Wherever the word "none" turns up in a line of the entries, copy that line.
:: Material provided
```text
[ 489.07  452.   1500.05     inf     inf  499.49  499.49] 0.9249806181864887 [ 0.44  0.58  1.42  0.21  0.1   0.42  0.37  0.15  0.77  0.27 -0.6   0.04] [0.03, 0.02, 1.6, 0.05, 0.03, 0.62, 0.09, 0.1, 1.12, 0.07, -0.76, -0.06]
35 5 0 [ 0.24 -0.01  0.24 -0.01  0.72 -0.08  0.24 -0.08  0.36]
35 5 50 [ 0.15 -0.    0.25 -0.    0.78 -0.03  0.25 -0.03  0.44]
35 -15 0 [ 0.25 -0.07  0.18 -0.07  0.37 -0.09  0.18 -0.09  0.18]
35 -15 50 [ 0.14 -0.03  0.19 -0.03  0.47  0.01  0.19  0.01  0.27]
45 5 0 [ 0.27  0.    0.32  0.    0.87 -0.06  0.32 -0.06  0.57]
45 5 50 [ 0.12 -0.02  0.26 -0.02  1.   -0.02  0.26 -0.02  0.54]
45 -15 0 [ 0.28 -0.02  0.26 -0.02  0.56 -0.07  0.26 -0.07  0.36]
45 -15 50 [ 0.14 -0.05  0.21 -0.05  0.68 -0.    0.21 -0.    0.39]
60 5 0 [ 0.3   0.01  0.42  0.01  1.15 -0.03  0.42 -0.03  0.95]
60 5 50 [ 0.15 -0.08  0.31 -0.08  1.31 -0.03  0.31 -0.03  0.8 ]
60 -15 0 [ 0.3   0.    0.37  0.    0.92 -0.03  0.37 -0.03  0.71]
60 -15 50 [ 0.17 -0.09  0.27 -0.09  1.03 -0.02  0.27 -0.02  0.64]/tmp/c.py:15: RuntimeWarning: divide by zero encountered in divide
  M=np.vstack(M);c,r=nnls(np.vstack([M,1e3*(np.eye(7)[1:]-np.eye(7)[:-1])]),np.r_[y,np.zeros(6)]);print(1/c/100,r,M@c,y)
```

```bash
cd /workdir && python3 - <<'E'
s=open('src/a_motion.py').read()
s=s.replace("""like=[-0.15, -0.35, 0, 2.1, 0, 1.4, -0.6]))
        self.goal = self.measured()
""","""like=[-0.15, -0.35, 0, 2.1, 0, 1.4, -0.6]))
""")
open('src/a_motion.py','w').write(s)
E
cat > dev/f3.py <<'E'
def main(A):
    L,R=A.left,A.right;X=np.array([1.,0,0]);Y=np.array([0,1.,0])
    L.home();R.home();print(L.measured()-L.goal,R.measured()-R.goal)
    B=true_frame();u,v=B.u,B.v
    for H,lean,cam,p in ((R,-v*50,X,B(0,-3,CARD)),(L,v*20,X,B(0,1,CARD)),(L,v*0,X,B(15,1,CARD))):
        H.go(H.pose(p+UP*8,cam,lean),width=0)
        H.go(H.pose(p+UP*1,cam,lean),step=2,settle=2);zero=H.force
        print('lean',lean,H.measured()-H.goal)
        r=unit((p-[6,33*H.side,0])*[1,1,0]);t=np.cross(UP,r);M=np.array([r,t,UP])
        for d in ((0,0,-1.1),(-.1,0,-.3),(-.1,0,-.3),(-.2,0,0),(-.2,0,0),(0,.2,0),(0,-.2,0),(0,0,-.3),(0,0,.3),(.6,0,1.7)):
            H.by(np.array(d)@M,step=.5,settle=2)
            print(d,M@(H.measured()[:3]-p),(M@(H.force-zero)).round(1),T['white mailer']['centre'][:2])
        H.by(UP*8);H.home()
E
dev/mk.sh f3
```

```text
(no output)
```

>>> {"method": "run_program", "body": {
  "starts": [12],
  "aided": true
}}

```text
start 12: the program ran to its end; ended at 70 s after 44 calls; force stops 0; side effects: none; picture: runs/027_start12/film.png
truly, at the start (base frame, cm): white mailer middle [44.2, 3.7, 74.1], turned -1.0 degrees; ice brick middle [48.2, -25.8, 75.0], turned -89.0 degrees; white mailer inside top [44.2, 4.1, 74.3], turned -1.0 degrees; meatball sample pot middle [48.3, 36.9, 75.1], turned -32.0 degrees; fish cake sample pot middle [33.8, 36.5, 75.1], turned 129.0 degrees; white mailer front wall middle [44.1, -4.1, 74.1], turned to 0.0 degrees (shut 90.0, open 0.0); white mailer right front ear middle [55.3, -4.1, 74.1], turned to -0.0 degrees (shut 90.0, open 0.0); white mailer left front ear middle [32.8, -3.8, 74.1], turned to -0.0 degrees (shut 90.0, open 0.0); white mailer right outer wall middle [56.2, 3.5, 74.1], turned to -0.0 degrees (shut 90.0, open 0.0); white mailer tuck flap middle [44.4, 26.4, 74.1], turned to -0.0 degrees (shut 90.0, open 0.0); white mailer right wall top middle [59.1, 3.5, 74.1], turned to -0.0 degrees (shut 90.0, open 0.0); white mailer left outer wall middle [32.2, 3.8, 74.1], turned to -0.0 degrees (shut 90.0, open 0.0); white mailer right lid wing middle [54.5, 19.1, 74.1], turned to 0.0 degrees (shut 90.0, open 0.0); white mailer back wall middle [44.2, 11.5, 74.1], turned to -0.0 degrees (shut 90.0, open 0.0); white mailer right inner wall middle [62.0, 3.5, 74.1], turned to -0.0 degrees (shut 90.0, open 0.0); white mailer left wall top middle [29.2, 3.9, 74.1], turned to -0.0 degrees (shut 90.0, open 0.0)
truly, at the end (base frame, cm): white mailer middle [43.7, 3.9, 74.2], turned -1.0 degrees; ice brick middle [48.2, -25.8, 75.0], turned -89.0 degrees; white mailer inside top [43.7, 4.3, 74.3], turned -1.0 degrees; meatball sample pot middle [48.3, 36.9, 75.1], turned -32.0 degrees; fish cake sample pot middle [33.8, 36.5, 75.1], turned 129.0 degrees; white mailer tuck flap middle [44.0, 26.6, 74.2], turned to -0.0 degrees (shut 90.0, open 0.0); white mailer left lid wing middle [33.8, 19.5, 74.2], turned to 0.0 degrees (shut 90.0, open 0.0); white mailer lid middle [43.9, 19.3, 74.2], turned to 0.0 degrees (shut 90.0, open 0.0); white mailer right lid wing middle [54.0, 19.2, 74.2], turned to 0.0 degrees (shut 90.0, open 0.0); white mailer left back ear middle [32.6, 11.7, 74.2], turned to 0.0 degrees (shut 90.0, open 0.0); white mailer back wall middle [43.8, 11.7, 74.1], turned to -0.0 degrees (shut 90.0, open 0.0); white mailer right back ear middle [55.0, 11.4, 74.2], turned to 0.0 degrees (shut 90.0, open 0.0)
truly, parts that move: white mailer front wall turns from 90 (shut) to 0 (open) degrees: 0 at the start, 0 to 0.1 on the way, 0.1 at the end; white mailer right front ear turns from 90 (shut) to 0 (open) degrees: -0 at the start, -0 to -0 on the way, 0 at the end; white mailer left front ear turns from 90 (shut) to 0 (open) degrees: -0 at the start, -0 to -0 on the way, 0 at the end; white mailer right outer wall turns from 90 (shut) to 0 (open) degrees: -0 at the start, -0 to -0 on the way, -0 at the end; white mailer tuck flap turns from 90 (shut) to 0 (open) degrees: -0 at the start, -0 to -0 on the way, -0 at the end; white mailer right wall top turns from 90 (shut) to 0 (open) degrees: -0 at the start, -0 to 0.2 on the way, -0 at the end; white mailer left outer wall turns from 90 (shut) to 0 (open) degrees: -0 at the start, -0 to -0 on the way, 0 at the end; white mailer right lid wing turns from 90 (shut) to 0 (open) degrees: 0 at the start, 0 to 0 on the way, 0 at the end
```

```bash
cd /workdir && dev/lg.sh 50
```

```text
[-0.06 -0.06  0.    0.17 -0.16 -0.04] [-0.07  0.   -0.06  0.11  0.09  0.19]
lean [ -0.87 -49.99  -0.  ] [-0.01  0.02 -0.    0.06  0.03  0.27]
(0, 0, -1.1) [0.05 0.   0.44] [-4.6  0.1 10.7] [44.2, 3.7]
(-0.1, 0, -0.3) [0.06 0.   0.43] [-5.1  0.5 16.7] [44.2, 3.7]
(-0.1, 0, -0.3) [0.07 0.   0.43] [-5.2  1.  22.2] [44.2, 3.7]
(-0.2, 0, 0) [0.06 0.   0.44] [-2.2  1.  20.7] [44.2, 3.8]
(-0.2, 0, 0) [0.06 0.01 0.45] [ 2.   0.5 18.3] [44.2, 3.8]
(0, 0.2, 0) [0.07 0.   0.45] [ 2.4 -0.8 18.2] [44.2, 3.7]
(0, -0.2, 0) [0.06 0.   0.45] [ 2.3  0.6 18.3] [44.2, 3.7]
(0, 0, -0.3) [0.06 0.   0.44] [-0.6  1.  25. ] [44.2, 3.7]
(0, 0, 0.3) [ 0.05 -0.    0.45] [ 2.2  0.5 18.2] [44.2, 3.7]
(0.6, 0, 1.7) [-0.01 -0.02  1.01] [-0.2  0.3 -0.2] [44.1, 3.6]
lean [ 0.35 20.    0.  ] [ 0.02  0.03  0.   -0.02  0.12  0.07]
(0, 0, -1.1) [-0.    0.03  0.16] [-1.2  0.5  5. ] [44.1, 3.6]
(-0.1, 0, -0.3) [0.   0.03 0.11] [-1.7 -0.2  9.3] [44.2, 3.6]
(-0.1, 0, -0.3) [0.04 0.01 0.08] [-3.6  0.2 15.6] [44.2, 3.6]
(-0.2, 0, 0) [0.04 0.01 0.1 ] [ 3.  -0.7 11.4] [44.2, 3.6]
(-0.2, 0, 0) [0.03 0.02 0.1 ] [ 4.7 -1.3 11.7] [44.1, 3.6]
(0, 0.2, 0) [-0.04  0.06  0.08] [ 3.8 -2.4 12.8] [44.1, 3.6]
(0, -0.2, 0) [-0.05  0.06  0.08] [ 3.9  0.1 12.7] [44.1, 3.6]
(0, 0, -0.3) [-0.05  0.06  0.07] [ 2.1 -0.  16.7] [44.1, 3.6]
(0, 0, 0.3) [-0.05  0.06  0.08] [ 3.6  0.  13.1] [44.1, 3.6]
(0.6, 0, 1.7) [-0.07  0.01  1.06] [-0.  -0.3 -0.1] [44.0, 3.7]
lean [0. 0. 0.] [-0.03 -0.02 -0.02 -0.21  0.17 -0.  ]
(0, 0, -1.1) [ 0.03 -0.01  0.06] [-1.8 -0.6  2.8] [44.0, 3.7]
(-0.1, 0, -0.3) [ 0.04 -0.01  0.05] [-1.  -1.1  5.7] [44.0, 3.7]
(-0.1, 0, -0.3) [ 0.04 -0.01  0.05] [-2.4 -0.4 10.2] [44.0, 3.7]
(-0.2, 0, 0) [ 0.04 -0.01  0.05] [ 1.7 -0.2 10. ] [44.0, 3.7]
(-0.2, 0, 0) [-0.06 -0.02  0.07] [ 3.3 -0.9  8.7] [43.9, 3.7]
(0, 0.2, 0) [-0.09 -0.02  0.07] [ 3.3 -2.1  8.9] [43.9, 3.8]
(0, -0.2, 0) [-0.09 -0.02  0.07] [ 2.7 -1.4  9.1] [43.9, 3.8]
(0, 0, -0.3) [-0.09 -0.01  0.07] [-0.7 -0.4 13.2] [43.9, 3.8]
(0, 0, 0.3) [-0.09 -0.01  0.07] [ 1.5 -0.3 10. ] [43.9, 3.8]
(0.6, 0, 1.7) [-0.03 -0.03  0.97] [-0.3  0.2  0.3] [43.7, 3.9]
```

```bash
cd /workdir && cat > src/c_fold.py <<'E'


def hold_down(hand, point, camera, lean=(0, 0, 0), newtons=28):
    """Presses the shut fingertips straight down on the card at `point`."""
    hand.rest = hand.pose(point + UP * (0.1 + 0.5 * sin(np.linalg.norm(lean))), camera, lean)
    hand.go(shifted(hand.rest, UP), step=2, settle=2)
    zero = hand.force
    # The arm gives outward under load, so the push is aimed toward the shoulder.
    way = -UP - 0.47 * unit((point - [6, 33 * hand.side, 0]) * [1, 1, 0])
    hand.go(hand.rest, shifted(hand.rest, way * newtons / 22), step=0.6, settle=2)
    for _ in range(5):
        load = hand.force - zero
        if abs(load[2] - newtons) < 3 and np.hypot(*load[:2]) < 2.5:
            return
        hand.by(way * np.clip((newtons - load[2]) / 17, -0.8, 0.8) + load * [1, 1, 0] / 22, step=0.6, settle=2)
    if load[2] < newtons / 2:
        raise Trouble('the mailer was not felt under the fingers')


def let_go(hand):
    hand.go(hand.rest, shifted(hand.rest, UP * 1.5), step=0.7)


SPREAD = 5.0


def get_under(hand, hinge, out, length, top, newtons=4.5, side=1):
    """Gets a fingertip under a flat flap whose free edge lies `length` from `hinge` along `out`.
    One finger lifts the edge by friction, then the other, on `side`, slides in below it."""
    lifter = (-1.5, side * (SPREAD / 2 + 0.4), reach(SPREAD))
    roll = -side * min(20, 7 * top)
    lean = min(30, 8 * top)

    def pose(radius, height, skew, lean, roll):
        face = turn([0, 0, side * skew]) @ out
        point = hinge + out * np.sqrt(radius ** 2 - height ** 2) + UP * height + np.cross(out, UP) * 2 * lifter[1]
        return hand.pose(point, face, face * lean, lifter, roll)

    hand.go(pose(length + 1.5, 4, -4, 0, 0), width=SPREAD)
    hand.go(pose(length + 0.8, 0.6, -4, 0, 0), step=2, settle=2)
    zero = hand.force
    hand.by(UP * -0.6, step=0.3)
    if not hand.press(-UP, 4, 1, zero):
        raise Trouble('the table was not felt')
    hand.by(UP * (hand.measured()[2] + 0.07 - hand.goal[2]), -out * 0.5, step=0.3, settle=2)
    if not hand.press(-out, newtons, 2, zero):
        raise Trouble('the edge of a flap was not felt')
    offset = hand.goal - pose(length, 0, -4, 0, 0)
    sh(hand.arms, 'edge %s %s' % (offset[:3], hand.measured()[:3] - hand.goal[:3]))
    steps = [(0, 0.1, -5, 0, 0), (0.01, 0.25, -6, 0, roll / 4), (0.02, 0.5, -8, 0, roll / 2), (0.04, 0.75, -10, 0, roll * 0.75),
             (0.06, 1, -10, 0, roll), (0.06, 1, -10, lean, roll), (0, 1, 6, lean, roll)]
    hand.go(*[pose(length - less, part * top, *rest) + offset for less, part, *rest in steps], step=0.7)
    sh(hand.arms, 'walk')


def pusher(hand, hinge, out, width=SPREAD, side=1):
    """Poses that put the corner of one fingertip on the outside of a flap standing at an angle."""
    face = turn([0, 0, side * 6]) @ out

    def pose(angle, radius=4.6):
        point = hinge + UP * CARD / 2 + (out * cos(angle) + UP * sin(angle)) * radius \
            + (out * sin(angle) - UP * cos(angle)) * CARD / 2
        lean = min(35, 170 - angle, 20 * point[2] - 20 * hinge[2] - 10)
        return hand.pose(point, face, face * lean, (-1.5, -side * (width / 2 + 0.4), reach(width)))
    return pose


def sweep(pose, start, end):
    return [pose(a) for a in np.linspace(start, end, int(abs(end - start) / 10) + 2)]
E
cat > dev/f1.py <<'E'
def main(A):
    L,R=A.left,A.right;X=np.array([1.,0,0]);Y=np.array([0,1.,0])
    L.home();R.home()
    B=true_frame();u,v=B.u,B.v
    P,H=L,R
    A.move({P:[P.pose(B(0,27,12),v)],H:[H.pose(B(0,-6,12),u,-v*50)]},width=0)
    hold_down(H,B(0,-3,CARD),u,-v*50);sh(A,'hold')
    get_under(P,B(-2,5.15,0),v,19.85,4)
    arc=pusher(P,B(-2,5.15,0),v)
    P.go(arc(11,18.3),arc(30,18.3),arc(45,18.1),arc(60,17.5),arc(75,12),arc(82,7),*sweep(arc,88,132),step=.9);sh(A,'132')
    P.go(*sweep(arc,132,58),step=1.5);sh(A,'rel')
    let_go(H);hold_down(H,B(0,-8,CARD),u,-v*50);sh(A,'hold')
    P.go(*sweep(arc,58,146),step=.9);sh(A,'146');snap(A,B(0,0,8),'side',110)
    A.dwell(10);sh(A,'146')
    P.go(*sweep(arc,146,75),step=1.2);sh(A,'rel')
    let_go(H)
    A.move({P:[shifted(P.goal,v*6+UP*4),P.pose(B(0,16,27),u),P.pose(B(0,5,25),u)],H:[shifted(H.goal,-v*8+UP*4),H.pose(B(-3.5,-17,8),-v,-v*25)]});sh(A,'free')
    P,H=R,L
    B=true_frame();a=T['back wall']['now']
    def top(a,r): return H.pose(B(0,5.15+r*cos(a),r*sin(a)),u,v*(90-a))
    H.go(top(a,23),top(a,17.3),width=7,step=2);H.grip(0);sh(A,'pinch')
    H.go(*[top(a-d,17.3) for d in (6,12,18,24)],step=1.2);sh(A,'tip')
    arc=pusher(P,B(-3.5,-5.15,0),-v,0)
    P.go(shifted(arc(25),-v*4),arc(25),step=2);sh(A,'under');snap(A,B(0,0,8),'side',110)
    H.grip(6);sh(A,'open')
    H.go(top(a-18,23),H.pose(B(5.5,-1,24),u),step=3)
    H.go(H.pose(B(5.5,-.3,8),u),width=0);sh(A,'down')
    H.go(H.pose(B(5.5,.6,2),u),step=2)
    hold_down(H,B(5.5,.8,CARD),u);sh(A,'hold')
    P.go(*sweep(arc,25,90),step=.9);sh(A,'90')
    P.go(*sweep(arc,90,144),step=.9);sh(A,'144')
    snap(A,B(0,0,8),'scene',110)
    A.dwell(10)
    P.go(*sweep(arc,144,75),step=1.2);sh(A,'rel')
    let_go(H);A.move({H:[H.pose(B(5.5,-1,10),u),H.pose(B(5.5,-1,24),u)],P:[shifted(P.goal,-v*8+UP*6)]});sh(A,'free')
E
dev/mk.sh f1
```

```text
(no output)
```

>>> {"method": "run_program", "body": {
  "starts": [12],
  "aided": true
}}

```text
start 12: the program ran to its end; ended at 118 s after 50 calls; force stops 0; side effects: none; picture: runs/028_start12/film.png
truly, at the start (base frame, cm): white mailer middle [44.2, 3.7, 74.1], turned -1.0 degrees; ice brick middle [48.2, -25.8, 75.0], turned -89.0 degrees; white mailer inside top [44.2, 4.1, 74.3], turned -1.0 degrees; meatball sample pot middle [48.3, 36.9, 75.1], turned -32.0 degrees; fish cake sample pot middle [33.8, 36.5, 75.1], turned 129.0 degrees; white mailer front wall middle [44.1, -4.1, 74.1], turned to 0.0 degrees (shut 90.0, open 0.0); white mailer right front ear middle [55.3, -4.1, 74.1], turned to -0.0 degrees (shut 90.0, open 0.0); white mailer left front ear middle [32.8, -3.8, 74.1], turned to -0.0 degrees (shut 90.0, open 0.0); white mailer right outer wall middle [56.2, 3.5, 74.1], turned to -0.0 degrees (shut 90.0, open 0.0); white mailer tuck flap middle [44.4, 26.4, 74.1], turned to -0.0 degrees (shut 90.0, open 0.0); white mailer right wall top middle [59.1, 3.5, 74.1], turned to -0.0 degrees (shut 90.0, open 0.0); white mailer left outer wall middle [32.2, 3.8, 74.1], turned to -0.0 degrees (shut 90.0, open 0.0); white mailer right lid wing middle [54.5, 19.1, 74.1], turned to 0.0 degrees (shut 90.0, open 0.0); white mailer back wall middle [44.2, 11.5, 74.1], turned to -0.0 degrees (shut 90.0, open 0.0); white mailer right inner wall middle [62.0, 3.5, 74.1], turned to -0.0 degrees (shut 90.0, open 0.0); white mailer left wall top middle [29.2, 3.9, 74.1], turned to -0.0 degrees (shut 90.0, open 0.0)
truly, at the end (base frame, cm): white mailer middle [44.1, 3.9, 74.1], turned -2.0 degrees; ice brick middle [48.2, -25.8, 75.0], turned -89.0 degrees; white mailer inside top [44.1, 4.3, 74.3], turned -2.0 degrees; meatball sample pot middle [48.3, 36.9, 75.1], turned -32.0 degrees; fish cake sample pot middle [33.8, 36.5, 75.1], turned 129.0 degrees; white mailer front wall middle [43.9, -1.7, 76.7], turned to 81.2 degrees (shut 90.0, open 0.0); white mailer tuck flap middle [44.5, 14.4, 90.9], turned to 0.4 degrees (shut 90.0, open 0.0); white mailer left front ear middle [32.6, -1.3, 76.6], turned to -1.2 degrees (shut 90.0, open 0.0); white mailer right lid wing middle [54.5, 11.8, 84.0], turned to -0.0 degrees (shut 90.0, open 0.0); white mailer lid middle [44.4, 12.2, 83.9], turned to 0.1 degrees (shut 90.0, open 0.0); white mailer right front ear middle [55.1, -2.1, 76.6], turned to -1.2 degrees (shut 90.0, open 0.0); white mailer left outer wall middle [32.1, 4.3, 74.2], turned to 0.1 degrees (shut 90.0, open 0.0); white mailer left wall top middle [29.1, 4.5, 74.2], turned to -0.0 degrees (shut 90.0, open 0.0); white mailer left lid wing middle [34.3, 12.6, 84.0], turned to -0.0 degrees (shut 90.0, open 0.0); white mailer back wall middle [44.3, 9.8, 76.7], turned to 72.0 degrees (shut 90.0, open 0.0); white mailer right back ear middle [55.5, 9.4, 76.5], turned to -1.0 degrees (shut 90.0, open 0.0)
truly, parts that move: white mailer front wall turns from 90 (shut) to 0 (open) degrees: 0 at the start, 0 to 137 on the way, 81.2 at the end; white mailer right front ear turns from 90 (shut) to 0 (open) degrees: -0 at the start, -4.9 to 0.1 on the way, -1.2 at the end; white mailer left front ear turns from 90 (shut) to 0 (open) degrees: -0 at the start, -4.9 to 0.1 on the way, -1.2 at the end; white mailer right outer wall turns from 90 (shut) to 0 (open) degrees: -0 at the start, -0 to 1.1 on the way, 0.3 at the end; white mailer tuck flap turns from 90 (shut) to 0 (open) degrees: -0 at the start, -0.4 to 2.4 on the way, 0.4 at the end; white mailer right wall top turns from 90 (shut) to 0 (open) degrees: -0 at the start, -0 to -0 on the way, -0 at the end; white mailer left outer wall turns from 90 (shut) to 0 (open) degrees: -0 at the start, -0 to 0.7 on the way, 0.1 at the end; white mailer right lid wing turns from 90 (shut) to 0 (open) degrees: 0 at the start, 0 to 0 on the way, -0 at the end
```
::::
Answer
start 12: the program ran to its end; ended at 70 s after 44 calls; force stops 0; side effects: none; picture: runs/027_start12/film.png
start 12: the program ran to its end; ended at 118 s after 50 calls; force stops 0; side effects: none; picture: runs/028_start12/film.png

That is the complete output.